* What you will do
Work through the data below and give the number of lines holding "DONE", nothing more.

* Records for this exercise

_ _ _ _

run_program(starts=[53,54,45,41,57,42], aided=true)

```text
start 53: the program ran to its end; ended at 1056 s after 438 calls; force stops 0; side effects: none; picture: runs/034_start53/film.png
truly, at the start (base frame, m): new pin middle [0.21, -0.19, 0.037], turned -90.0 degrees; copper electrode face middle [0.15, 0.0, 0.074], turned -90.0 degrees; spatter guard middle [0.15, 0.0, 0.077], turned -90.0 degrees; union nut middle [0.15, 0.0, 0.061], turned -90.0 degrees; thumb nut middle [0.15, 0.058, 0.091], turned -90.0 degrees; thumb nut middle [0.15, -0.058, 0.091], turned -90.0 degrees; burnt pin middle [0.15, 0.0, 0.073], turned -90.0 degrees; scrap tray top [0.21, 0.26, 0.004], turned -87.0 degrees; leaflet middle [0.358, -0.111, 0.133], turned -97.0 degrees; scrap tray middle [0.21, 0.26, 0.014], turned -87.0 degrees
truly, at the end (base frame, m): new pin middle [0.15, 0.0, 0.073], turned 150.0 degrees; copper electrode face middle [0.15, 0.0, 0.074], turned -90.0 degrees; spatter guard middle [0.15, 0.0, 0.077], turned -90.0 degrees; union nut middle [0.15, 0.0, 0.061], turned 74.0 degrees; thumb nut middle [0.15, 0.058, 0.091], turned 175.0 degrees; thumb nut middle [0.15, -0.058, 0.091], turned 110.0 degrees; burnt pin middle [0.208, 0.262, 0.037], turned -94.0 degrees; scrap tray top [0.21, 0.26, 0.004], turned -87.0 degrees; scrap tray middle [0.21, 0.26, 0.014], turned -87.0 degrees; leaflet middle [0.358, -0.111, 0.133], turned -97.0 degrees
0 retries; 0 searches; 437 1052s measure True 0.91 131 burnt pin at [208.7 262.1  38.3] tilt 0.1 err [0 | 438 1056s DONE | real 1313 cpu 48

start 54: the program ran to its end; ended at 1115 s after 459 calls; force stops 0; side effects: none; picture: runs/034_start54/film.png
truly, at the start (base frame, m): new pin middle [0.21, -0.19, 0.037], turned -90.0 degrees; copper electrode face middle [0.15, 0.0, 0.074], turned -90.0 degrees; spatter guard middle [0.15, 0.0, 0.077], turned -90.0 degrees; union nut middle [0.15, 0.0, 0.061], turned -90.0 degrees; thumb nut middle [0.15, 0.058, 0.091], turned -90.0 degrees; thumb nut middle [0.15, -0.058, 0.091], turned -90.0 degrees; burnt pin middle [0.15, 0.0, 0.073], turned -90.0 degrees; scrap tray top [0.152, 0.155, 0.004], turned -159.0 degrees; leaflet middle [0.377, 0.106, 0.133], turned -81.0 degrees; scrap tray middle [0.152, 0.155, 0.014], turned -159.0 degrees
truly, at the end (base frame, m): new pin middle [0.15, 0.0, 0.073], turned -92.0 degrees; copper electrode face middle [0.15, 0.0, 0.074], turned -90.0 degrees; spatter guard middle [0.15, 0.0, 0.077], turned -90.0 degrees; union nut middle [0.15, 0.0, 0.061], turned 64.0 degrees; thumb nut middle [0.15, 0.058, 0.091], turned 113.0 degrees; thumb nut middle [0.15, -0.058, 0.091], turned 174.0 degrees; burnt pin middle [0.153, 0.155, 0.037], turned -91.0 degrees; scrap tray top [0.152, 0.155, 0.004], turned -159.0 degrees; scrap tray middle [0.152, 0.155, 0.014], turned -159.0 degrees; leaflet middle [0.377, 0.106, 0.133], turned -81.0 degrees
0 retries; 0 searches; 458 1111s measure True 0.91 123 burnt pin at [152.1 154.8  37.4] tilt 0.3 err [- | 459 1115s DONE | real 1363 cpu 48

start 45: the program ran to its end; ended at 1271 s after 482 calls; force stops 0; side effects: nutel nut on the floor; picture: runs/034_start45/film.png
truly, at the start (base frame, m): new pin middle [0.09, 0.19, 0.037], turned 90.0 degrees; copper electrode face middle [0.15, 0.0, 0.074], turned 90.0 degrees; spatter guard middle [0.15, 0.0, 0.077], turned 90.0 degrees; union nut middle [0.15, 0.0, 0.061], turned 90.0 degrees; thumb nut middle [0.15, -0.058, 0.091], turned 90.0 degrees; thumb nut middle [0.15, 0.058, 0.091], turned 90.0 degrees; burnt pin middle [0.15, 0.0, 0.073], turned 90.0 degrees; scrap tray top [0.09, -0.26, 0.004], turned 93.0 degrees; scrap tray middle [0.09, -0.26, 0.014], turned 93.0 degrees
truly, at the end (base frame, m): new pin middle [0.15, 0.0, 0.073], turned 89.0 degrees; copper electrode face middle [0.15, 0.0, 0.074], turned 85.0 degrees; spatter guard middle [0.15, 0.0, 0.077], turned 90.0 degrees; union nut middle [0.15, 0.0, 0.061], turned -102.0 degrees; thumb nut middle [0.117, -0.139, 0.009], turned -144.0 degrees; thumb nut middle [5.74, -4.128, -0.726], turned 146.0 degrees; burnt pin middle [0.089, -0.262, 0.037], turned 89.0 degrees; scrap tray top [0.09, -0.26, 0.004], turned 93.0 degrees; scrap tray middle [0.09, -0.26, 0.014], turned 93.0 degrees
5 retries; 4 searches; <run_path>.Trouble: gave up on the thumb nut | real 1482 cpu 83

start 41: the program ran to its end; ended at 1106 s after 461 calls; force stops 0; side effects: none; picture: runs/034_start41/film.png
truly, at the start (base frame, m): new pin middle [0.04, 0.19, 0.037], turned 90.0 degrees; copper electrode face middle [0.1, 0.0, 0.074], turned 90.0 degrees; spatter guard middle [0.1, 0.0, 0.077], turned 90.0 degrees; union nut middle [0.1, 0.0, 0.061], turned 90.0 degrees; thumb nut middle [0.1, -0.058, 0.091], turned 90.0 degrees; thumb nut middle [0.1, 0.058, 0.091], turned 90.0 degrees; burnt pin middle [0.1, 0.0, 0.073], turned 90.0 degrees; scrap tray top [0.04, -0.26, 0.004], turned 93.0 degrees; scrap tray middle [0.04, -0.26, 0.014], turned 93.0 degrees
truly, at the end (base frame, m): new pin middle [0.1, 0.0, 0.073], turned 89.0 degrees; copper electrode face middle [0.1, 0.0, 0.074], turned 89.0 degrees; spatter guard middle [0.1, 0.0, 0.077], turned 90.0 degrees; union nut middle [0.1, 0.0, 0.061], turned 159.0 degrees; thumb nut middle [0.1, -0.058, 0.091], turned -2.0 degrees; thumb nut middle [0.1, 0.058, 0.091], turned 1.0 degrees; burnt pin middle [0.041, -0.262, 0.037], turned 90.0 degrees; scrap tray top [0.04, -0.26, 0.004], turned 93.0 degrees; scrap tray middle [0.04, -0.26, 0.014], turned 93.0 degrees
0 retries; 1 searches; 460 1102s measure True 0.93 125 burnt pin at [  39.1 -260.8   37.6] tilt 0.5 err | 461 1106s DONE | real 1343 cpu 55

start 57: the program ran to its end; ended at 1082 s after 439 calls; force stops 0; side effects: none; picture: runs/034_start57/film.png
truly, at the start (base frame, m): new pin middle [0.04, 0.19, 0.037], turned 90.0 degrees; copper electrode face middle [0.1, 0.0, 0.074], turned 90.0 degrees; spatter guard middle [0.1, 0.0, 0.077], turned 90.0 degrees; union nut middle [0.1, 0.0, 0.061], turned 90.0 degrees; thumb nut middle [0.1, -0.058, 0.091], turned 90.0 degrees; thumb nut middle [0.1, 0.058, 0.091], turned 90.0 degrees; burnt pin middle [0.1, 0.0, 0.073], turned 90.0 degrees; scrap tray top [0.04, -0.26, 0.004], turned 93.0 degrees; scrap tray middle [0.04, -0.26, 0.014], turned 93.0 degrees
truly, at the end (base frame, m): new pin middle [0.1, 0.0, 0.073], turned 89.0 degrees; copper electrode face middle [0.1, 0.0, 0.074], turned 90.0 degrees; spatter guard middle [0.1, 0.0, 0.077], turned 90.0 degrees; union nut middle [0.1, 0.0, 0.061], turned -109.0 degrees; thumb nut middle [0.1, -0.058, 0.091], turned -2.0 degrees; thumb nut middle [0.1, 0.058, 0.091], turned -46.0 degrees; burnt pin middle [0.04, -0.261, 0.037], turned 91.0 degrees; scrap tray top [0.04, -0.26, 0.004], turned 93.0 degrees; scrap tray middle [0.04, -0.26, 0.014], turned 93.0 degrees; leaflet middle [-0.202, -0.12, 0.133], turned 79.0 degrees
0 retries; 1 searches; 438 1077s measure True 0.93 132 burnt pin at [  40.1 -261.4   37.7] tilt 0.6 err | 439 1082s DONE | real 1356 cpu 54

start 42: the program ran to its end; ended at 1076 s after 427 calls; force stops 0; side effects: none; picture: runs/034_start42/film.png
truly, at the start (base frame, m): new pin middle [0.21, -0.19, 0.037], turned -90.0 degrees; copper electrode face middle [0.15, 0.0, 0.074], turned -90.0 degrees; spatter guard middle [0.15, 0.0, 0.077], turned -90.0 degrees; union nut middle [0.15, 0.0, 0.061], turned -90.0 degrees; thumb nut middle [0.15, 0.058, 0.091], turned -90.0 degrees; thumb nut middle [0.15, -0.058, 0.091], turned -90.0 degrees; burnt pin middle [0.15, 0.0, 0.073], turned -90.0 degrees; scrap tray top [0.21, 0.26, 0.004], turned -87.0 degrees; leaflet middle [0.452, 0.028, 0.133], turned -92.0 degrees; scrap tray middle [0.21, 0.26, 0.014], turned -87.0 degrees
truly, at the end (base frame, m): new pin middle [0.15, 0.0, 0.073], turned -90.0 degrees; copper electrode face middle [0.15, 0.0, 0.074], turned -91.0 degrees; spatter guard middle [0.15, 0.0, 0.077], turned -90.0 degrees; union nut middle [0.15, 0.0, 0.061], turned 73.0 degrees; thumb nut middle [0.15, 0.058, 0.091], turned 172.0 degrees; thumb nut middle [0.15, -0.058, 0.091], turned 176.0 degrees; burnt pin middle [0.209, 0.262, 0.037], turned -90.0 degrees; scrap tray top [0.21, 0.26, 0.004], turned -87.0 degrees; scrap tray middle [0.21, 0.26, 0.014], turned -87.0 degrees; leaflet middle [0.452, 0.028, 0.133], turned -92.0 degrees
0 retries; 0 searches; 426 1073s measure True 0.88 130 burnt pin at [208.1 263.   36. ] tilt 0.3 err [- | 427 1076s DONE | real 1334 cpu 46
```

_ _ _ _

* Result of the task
5